If you want to strengthen your legs and improve your endurance, you can do that through fitness. A great form of fitness for leg strength is hill sprints. With this form of exercise you get a lot of calorie expenditure, much greater than the flat sprints of the same distance. Hill sprints can benefit your muscles as much as weight lifting, and are great for you physically as well as mentally.


So, let's take a look at home to do hill sprints for the best benefits for your legs:

You can do one of two kinds of hill sprints, you can run up a long gradual incline, or a short steep incline.

Before you do any sort of run, or sprint, you want to make sure that you warm up and stretch. A warm up is time spent in movement similar to that which you will perform later. This movement should slightly raise your heart rate and prepares your muscles for action. Spend at least five to ten minutes warming up.

Ok, now let's take a look at the difference between long gradual hills and short steep inclines:

Long-gradual incline

Hill sprints over a long- gradual incline will train your legs for endurance first and strength second.

Short-steep incline

Hill sprints on a short-steep incline will train your legs from a strength aspect, with endurance being an added benefit.

When running your hill sprints for leg strength and endurance, you will get the best results if your form or technique is right. You want to have a strong leg drive, you want to use your arms for efficiency, and you do not want to be too bent over, rather have a stable core.

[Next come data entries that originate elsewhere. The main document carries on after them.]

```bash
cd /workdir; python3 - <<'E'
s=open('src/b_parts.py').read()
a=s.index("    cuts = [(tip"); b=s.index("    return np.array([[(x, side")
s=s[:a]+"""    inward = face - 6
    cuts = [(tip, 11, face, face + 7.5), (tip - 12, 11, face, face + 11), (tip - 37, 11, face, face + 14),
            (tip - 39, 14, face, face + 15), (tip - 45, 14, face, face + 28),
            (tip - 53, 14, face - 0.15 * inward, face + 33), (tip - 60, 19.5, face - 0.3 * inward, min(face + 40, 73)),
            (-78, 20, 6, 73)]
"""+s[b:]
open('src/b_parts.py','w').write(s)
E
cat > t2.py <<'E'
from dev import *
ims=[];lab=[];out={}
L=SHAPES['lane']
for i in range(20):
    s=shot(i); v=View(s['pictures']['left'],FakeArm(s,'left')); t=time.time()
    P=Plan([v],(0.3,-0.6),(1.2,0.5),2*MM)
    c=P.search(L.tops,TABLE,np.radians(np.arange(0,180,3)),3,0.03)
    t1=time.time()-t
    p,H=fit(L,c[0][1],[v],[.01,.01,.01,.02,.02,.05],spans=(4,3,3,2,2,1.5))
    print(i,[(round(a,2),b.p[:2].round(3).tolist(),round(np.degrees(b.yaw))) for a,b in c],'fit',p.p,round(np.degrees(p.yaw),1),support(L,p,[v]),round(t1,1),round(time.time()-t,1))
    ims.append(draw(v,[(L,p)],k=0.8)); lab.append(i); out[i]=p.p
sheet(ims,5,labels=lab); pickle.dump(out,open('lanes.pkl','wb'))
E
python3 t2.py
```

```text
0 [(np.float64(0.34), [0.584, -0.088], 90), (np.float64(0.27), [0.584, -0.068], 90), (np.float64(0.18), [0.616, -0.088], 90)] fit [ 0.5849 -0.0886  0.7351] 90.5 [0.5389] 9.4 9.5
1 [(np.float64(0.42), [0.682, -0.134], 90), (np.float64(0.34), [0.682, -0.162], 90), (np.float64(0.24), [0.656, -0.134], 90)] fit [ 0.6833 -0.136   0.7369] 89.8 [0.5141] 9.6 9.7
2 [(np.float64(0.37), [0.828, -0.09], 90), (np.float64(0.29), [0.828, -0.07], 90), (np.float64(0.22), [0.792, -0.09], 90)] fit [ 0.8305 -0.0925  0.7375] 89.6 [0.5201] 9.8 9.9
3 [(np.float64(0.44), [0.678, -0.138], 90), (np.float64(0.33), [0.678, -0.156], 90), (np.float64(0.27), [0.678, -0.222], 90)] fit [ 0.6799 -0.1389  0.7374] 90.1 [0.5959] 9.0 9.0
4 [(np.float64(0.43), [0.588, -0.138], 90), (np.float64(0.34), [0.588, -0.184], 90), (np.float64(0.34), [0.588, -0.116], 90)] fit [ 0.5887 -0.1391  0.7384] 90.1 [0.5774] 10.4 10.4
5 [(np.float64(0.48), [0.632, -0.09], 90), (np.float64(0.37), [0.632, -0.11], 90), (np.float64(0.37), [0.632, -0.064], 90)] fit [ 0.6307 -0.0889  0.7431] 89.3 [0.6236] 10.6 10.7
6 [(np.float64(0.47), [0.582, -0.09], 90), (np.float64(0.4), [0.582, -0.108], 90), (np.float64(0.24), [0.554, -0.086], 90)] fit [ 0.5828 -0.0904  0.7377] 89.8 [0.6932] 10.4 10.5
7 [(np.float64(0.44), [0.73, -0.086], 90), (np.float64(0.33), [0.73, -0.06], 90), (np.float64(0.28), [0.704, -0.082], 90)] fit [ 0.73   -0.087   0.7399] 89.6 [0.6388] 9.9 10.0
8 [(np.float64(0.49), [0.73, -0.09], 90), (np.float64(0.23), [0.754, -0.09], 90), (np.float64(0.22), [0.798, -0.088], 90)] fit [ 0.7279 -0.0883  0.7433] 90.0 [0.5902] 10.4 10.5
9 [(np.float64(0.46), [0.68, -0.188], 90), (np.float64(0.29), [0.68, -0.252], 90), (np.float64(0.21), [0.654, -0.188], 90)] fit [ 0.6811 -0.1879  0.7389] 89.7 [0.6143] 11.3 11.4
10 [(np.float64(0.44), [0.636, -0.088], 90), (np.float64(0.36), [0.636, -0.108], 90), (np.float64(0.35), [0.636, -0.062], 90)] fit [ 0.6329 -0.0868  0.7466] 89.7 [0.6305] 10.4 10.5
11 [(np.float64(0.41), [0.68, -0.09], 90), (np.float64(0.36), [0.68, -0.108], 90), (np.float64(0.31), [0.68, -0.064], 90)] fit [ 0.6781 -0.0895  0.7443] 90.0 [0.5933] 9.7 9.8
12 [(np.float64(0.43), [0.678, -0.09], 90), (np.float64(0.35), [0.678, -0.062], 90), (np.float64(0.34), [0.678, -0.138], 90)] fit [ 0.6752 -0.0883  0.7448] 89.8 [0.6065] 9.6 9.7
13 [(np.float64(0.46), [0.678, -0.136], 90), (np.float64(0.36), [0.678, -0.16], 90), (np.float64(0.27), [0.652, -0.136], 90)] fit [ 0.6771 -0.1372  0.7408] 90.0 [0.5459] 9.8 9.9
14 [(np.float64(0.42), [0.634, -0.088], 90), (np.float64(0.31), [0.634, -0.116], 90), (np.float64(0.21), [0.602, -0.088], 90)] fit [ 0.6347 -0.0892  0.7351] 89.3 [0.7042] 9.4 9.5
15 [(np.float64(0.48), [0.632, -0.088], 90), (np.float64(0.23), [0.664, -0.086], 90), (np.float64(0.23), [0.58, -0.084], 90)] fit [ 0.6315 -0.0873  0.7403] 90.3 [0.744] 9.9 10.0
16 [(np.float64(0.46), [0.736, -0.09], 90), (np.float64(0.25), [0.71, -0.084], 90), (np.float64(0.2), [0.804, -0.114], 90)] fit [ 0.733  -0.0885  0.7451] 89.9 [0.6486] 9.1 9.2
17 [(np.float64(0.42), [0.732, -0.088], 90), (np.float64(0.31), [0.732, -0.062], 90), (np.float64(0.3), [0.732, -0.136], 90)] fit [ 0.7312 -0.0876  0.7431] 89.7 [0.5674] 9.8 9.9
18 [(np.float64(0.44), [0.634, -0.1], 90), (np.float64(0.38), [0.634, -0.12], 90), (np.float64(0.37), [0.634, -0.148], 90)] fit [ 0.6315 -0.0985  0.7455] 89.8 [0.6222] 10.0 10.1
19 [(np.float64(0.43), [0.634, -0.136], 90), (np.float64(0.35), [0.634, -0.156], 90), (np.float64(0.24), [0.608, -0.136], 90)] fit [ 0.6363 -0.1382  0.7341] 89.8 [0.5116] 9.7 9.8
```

Last but not least, if you want to be able to continue with hill sprints for building your leg strength and endurance, you want to be sure to do some sort of recovery. The beauty of the hill sprint is that it is both concentric and eccentric movements. In other words, your muscles shorten as you go up the hill, and they lengthen as you go down. This is great for the muscles, but it also means that you will likely be sore about 24-48 hours after you do the sprints. You can reduce this soreness, and aid in your recovery by stretching after and holding each stretch for at least thirty seconds, and by doing a cool down jog to keep the muscles fluid and moving. If you find that you are sore, you may want to massage the muscles, and try hydrotherapy. Do not give up, doing hill sprints regularly, with rest in between is very beneficial to the strength and endurance of your legs. So, if you get really sore after the first time you try this form of exercise, do it again and the second time, just be sure to stretch more after, and do a better cool down.

Leg strength and endurance means a healthier, more active life with less worry of falls and injury. So practice exercises that help build in these two areas.